Please explain “textbook example” in the following:

His computer keeps rebooting itself. The CPU fan gets really loud and then it just shuts down and restarts. It looks like a textbook example of spontaneous reboot due to overheating.

My comments:

A textbook example refers to a typical case or situation. As could have been described in a “textbook”, a computer user manual for instance, overheating may make the CPU fan go crazy – it “gets really loud” – and then the computer shuts down and restarts on its own, repeatedly.

In short, a textbook example points to a situation where something happens exactly the way it should happen. In other words, it’s as though you’ve plucked the situation straight out of a textbook.

Also textbook case - a typical situation as (though it were) described in the textbook.

Watch Tiger Woods, for example, to learn how to play the game of golf – His forms and motions are sometimes described as textbook examples of how to hit the golf ball. Or watch Kobe Bryant for textbook examples of how to shoot a 3-pointer or a turn-around fade-away jumper. They made a bad example of themselves off the field, as a matter of fact – each having been found cheating on his wife – but that’s of no particularly grave concern here because we’re merely entitled to dealing with words and sentences. And so let’s stick to the point – on the golf course or on the basketball court, Tiger and Kobe, as pro athletes, are in many ways peerless.

Or if you don’t understand irony, here’s a textbook example of how to put “heavy irony” in a sentence:

“Of course Michael won’t be late: you know how punctual he always is,” she said with heavy irony (Longman Dictionary of Contemporary English).

Alright, here are media examples:

1. textbook example:

A textbook example of how chains of volcanic islands like Hawaii form is based on false assumptions, U.S. scientists have argued.

The controversial research by Professor John Tarduno of the University of Rochester in New York and colleagues is to be discussed at a conference in Iceland today, and based on earlier results which appeared in a recent issue of the journal Science.

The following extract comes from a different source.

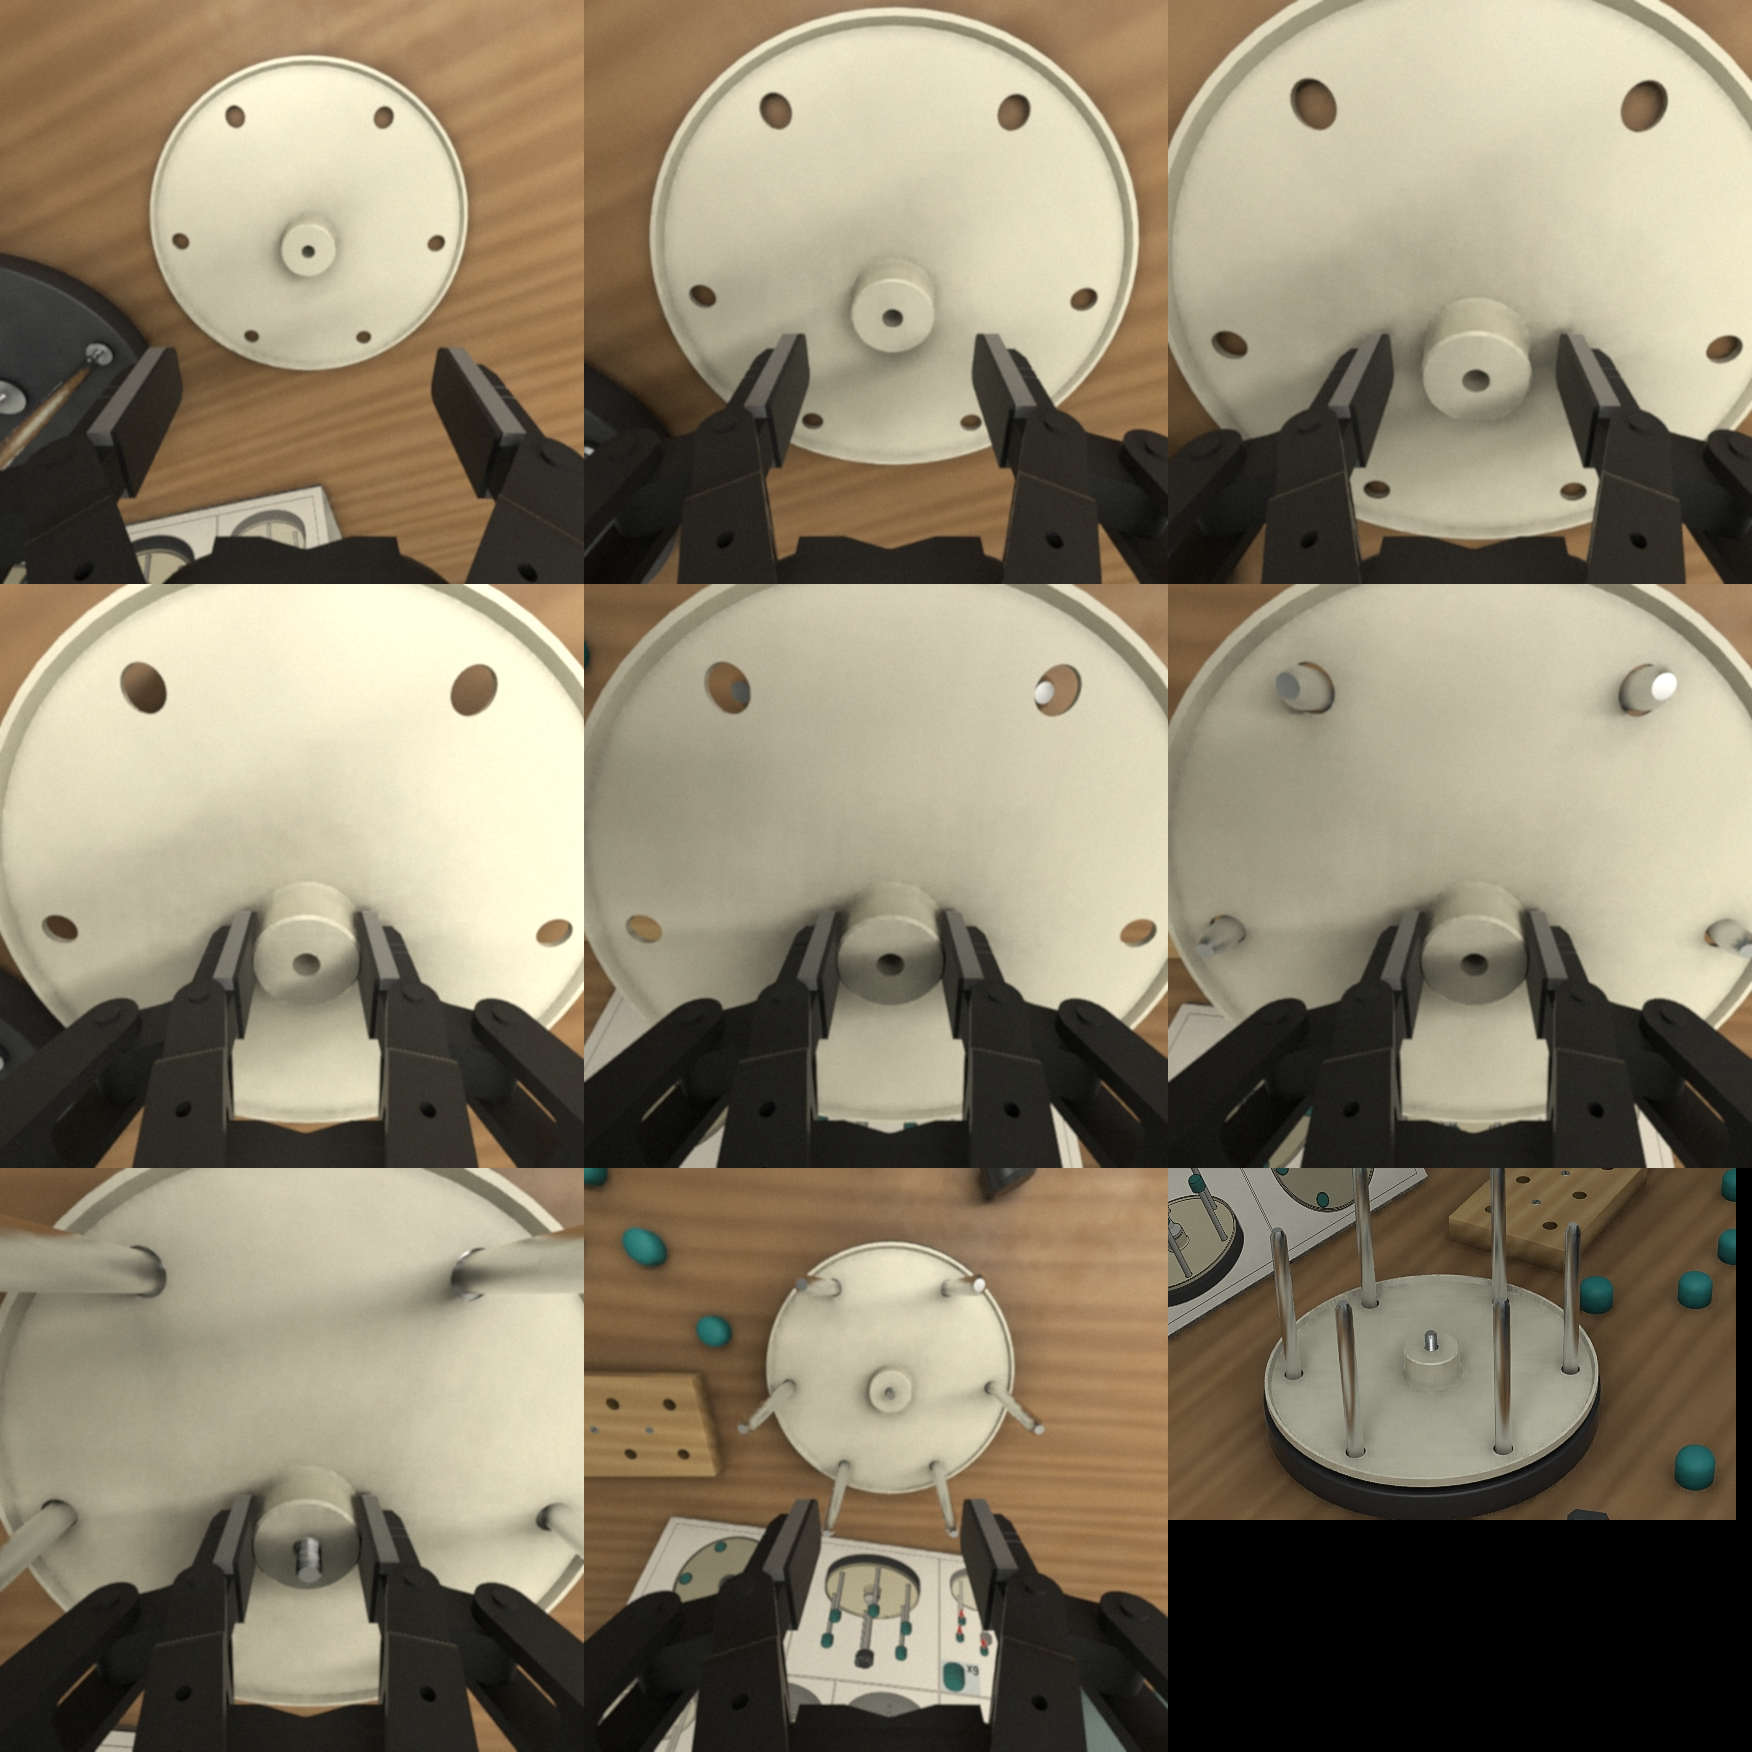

Scientists can only deduce indirectly how the Earth's interior works. The dominant theory is that the interior churns around in a convection current, with upward plumes of hot magma periodically burning through the Earth’s crust, in areas known as ‘hotspots’. This explains, so the theory goes, how volcanoes - such as those of Hawaii - can form in the middle of tectonic plates like the Pacific.

Magma plumes creating these hotspots have long been assumed to be fixed, while the overlying tectonic plates of crust - which make up the surface of the Earth - drift slowly, over millions of years, above them.

Scientists have relied on these stable hotspots as a point of reference for such things as tracking the movement of continents and ocean basins, and understanding ancient climates.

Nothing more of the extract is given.